16 de septiembre 2009 - 00:00

Niño murió de un síncope tras subir a montaña rusa

Un niño de 10 años murió como consecuencia de un paro cardíaco, aparentemente como consecuencia del susto que le provocó el viaje que realizó en una montaña rusa de un parque de diversiones de la capital tucumana.

La víctima de este trágico episodio fue identificado como Augusto Nicolás Coria, quien era oriundo de Santiago del Estero y se encontraba en Tucumán junto a sus padres para participar de un torneo de básquetbol en compañía de otros chicos.

El nene había subido a la montaña rusa junto a su papá, y cuando ya habían dado un par de vueltas, y el habitáculo en el que se encontraban ingresó en el sector denominado El Rulo, el niño comenzó a sentirse mal y se desvaneció», según destacó en su edición de ayer el diario El Liberal de Santiago del Estero.

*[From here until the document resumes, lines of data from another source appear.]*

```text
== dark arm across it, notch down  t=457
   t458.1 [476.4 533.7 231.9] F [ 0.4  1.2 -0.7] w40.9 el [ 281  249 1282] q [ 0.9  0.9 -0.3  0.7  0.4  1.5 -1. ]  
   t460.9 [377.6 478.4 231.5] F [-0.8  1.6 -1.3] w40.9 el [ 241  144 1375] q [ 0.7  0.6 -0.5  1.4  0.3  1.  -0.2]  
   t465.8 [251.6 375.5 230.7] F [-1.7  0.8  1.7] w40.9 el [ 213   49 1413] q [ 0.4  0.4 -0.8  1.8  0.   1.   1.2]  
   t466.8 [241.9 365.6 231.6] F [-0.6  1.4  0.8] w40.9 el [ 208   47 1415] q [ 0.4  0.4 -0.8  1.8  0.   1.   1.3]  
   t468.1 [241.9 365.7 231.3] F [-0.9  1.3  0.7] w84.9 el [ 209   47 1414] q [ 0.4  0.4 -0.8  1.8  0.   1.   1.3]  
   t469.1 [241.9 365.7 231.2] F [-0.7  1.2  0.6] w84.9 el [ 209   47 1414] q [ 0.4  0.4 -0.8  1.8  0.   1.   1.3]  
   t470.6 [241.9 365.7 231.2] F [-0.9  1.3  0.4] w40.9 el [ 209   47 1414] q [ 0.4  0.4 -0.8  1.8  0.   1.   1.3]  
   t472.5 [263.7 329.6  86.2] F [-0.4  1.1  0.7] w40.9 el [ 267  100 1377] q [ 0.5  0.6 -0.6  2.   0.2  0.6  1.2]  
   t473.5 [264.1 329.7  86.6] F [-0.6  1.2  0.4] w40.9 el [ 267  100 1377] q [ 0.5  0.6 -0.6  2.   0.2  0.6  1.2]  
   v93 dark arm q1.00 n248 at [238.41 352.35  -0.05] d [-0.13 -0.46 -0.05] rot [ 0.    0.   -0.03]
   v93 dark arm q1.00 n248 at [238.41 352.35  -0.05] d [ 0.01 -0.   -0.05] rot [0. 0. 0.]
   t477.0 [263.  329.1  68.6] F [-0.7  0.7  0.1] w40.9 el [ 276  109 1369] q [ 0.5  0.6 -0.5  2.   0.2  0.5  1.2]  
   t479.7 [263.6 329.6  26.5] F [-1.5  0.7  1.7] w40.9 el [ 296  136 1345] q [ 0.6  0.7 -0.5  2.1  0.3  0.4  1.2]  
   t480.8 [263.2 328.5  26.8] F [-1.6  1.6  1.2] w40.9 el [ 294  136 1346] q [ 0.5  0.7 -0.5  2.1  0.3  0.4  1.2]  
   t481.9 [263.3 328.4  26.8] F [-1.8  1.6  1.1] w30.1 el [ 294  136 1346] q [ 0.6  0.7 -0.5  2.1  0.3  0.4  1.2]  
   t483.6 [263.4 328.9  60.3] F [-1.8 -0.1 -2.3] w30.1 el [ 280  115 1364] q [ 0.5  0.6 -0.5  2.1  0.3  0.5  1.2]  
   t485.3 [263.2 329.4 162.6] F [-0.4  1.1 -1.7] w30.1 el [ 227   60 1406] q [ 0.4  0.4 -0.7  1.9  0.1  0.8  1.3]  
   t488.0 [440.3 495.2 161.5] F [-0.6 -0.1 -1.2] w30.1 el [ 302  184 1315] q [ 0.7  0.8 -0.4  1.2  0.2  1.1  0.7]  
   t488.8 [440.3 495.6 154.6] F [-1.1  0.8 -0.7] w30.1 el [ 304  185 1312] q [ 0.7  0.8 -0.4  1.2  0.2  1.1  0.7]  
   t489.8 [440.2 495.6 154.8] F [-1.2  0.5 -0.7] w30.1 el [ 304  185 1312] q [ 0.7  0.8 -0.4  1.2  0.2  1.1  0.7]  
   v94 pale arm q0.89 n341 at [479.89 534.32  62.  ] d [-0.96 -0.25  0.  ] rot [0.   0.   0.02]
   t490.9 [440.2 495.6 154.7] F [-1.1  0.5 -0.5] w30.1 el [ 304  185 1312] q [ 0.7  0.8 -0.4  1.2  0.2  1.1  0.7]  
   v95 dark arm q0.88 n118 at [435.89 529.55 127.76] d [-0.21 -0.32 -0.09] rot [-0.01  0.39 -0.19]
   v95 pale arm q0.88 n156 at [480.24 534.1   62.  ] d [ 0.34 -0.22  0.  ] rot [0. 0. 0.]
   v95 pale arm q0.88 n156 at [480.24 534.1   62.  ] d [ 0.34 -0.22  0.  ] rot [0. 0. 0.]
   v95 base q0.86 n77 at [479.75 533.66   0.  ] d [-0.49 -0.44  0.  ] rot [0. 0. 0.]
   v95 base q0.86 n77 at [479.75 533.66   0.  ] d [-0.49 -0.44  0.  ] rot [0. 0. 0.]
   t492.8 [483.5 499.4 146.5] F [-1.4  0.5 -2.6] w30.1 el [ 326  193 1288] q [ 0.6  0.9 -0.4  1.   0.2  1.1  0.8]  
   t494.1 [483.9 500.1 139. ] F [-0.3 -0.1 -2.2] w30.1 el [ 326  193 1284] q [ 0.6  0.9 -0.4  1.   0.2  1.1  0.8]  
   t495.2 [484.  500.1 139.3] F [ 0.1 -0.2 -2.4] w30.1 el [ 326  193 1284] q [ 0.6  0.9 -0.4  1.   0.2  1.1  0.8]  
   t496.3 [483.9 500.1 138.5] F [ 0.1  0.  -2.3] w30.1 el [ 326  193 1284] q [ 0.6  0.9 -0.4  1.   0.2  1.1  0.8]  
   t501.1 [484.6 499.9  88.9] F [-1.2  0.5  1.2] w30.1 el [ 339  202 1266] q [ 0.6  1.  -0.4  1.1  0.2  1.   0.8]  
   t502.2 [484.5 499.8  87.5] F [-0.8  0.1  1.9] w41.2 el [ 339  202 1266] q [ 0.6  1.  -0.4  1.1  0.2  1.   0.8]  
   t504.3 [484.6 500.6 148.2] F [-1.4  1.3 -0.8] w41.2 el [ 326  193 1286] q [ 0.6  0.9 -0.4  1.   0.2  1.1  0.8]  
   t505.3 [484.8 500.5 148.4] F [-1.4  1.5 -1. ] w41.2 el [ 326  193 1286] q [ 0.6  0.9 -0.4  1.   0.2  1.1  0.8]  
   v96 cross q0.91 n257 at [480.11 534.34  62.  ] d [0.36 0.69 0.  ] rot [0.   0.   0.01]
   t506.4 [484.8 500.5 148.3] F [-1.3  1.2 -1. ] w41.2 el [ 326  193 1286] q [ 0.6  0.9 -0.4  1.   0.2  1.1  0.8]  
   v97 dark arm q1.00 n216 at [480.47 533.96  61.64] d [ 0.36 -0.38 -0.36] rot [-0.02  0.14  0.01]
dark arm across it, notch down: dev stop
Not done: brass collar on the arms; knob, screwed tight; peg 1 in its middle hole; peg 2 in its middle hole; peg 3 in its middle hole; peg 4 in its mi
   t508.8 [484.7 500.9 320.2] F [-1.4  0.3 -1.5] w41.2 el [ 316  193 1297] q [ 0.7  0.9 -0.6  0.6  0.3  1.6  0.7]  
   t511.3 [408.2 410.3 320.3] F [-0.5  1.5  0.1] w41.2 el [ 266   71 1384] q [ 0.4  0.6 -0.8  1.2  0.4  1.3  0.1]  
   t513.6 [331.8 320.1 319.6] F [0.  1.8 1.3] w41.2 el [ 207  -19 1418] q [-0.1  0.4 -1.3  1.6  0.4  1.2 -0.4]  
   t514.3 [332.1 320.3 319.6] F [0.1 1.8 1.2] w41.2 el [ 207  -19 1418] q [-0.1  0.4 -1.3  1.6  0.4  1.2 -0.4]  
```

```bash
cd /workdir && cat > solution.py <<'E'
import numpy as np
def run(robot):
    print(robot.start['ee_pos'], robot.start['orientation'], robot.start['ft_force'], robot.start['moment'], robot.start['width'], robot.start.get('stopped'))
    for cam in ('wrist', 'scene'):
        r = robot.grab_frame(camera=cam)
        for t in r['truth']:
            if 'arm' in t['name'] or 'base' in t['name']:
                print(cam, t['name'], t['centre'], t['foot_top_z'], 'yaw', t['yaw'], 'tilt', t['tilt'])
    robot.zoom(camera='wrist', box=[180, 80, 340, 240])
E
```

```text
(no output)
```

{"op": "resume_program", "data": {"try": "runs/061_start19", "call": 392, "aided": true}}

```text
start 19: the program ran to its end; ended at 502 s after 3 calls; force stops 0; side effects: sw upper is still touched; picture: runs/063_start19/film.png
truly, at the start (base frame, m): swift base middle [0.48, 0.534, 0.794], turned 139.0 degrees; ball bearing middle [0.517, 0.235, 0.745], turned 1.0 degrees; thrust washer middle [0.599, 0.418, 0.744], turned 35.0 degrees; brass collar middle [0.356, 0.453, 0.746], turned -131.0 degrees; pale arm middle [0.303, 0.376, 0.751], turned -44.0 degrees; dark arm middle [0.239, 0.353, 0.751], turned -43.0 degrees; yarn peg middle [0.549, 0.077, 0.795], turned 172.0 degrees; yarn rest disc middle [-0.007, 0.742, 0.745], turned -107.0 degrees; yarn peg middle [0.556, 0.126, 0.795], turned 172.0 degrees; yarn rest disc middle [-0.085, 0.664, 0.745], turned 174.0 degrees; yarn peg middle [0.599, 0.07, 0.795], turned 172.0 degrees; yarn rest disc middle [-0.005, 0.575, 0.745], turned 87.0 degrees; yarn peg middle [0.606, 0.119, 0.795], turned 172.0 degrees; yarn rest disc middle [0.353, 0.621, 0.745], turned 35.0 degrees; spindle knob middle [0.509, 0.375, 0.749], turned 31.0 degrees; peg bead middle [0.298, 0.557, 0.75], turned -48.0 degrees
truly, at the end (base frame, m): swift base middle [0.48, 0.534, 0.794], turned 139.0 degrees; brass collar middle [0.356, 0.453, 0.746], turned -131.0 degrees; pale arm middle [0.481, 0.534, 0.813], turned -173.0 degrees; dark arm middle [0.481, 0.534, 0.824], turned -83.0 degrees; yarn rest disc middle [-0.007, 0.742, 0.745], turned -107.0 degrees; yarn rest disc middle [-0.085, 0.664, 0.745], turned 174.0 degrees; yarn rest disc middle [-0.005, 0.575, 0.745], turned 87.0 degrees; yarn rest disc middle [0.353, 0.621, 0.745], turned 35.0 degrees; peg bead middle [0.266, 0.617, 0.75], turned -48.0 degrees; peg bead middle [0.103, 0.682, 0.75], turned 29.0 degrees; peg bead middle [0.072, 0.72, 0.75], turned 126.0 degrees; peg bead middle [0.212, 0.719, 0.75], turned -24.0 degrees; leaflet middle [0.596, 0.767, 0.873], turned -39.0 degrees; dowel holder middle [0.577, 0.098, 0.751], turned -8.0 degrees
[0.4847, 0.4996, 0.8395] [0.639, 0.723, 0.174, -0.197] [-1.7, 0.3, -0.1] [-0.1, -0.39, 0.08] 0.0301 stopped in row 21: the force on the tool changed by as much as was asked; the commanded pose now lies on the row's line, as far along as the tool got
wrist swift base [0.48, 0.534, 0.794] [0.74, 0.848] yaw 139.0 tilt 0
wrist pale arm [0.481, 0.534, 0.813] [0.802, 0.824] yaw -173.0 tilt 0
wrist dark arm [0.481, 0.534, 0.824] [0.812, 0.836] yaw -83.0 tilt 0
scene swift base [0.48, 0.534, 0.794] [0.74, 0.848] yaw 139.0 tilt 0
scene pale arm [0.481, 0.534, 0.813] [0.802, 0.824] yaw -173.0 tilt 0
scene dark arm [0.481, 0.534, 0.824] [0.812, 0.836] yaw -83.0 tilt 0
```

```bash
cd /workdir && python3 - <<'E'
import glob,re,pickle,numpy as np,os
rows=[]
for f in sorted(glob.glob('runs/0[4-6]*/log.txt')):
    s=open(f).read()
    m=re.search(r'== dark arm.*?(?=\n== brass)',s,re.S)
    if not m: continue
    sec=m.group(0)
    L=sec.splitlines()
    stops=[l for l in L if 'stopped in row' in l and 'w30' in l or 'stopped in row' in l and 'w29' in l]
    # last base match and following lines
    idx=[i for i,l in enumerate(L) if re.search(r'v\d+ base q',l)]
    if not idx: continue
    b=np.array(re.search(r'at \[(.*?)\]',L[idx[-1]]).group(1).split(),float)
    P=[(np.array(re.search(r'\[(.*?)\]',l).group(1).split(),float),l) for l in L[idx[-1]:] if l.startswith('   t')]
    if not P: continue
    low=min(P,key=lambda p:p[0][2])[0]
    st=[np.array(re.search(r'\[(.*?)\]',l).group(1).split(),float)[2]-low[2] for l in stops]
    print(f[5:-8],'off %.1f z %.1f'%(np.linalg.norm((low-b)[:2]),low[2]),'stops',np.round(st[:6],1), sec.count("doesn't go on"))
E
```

Había sufrido una descompensación, producto del miedo que le provocó la altura, incrementado por los empinados descensos, ascensos, giros y contragiros que se efectúan en el recorrido.

Ante el insistente pedido de auxilio de su padre, los encargados de la montaña rusa comenzaron las maniobras para detenerla, tarea que insumió algunos minutos, porque posee un sistema mecánico que no permite pararla en la mitad del recorrido.

Cuando el juego se detuvo, su padre sacó al niño del lugar, quien ya había perdido el conocimiento, por lo que tuvo que ser trasladado de urgencia al Hospital del Niño Jesús en una ambulancia del Sistema Provincial de Salud, cuya base se encuentra a pocos metros del parque de diversiones. El pequeño falleció en el trayecto, pese a los esfuerzos realizados por los paramédicos para reanimarlo.

La causa de su muerte fue confirmada por el director del hospital infantil tucumano, Oscar Hilal. Aparentemente, al niño le habrían detectado un soplo cardíaco cuando tenía ocho años. El hecho ocurrió en un parque montado en predios del ex aeropuerto de la capital tucumana.

Ante el trágico episodio, los propietarios del parque de diversiones se excusaron diciendo que «todas las atracciones mecánicas tienen un letrero de recomendación, y queda a criterio del cliente su uso o no». El episodio, que trascendió ayer, se produjo el domingo pasado, en horas de la tarde.